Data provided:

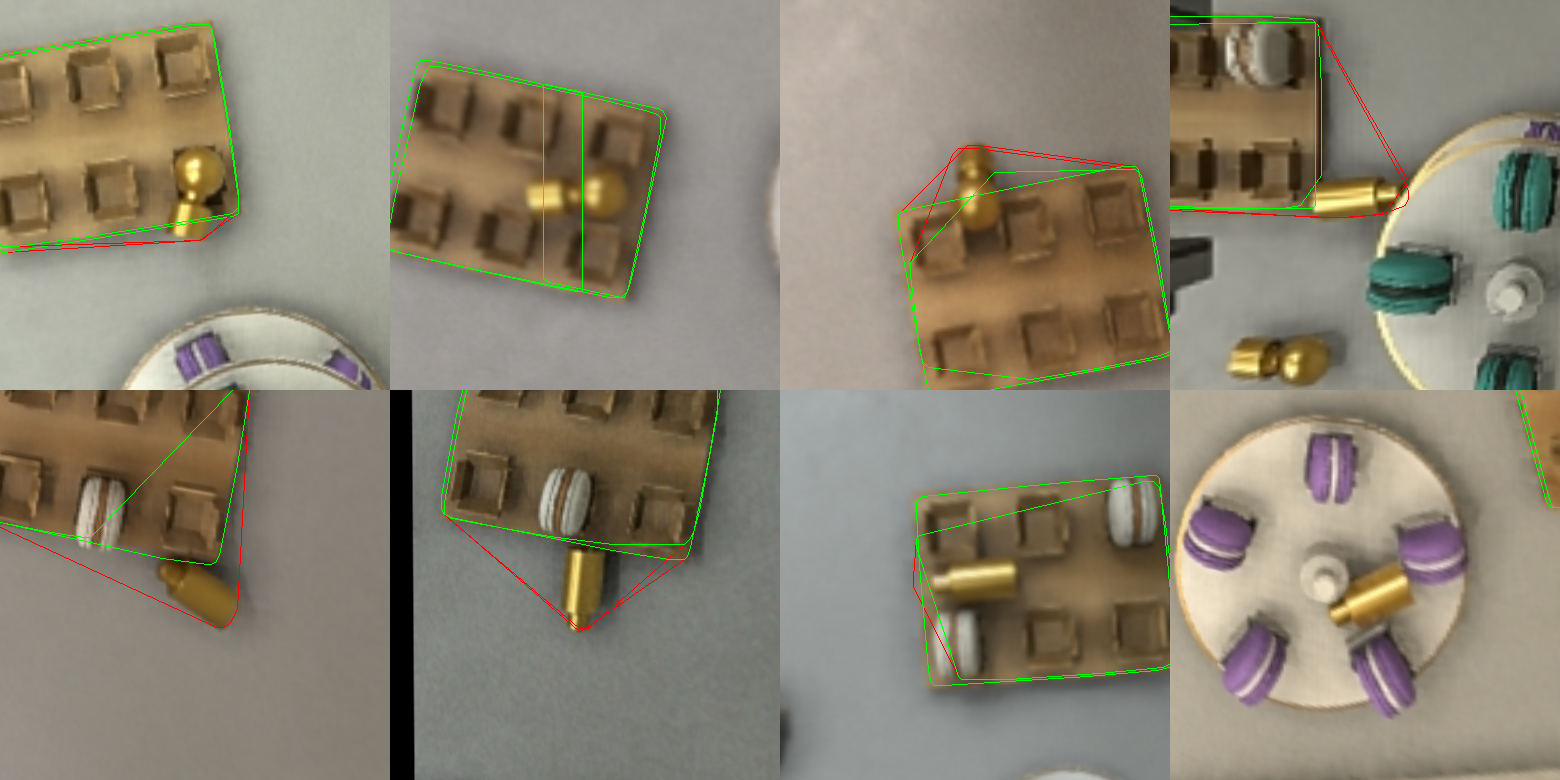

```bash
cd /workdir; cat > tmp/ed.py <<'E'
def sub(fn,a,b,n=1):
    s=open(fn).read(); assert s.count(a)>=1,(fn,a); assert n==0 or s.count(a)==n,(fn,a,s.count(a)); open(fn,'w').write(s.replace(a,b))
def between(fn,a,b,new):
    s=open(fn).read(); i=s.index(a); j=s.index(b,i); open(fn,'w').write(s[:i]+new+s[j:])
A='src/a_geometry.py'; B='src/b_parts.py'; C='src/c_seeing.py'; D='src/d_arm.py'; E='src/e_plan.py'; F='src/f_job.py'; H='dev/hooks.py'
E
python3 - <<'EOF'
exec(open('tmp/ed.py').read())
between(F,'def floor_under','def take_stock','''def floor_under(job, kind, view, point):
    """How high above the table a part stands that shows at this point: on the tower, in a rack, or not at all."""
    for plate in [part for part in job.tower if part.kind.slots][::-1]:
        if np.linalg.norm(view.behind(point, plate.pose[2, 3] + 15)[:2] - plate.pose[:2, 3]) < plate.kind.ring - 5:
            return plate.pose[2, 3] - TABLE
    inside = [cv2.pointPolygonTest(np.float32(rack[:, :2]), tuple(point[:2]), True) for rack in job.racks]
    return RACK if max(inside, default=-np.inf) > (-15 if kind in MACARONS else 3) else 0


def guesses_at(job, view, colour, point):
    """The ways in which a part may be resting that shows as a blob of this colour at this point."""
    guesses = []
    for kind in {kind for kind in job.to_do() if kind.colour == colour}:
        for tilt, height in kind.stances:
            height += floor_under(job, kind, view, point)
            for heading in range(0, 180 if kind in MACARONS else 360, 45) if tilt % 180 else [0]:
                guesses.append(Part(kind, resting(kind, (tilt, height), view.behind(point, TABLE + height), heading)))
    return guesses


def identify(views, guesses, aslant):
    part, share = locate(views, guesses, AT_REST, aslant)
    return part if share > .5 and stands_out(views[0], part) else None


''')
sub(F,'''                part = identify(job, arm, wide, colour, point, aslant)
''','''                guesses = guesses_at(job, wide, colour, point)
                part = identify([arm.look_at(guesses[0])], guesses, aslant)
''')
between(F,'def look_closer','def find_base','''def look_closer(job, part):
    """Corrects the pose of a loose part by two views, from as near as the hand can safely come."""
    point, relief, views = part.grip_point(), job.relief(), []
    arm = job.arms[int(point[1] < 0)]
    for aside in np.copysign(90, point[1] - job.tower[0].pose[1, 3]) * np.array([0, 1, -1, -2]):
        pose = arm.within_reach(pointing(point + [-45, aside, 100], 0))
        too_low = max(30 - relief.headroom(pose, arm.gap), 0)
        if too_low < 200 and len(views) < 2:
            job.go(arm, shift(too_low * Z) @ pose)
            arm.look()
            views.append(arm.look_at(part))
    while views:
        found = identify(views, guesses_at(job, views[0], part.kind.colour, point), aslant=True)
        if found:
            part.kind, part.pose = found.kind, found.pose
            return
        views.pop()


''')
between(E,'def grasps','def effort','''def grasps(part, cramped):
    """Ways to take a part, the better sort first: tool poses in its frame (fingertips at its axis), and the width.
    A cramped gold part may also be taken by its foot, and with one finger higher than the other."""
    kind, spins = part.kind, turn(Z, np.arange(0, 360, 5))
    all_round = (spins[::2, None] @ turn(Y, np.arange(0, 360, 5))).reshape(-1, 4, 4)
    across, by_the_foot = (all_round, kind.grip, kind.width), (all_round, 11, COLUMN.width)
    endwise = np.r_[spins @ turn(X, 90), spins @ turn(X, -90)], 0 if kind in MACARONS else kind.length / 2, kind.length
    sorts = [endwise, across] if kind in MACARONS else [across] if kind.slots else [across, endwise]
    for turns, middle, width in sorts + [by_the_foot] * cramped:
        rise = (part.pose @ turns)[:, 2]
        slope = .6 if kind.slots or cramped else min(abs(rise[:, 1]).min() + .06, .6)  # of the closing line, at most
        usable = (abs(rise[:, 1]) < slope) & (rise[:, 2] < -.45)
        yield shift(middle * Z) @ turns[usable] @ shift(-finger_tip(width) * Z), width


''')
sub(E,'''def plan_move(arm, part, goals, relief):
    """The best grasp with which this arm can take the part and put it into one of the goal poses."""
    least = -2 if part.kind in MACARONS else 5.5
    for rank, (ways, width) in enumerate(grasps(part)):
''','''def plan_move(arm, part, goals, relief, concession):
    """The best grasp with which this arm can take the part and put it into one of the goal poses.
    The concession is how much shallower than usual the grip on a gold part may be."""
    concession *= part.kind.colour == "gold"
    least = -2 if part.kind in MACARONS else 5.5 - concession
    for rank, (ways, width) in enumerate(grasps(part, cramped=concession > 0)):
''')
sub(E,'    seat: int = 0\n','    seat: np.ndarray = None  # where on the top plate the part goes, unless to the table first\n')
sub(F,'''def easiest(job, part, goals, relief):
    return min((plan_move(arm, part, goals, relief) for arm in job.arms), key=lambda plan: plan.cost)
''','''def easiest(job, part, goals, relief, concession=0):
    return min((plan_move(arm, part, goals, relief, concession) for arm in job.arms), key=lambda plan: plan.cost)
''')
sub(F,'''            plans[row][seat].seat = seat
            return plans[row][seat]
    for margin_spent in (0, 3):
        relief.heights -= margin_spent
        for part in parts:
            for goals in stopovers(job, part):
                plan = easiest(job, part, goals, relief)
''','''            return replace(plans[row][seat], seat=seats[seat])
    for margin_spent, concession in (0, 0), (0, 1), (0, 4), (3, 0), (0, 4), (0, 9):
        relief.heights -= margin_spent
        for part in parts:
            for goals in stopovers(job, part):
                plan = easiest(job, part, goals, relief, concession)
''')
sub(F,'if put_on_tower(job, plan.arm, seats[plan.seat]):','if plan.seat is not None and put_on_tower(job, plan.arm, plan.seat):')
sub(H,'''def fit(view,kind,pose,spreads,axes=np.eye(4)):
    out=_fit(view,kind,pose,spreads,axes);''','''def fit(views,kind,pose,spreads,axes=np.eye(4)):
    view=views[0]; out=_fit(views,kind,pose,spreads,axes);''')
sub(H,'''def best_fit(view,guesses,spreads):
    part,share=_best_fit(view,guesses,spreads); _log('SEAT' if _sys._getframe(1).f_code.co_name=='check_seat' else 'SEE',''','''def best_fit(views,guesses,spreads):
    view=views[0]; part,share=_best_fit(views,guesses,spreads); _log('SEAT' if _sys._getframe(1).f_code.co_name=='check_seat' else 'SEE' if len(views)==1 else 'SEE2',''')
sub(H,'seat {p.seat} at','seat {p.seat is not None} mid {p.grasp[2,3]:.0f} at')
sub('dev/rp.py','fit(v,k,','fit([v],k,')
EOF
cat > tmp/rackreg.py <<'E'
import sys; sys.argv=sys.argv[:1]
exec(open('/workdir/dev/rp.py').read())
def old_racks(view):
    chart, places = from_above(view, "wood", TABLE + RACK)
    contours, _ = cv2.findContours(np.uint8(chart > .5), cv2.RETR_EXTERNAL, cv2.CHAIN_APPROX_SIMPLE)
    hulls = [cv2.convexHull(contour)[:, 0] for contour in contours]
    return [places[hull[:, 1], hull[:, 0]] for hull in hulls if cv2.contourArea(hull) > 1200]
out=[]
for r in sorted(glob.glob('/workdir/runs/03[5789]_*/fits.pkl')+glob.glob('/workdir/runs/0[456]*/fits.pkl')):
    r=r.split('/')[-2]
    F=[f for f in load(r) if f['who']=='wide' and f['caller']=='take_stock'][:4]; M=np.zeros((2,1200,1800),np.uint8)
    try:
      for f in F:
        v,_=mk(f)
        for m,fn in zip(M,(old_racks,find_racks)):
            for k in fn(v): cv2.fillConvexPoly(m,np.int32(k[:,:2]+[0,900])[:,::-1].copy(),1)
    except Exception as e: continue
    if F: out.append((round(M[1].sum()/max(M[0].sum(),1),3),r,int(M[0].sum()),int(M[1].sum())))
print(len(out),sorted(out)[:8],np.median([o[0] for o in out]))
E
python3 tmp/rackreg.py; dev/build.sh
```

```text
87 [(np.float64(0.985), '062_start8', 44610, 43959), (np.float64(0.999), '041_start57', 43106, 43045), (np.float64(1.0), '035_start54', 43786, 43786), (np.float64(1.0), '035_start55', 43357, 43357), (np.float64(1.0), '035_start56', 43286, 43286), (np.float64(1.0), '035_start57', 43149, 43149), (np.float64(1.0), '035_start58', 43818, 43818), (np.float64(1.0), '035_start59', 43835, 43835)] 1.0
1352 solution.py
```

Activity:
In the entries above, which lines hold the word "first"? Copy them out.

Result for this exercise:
    """Ways to take a part, the better sort first: tool poses in its frame (fingertips at its axis), and the width.
sub(E,'    seat: int = 0\n','    seat: np.ndarray = None  # where on the top plate the part goes, unless to the table first\n')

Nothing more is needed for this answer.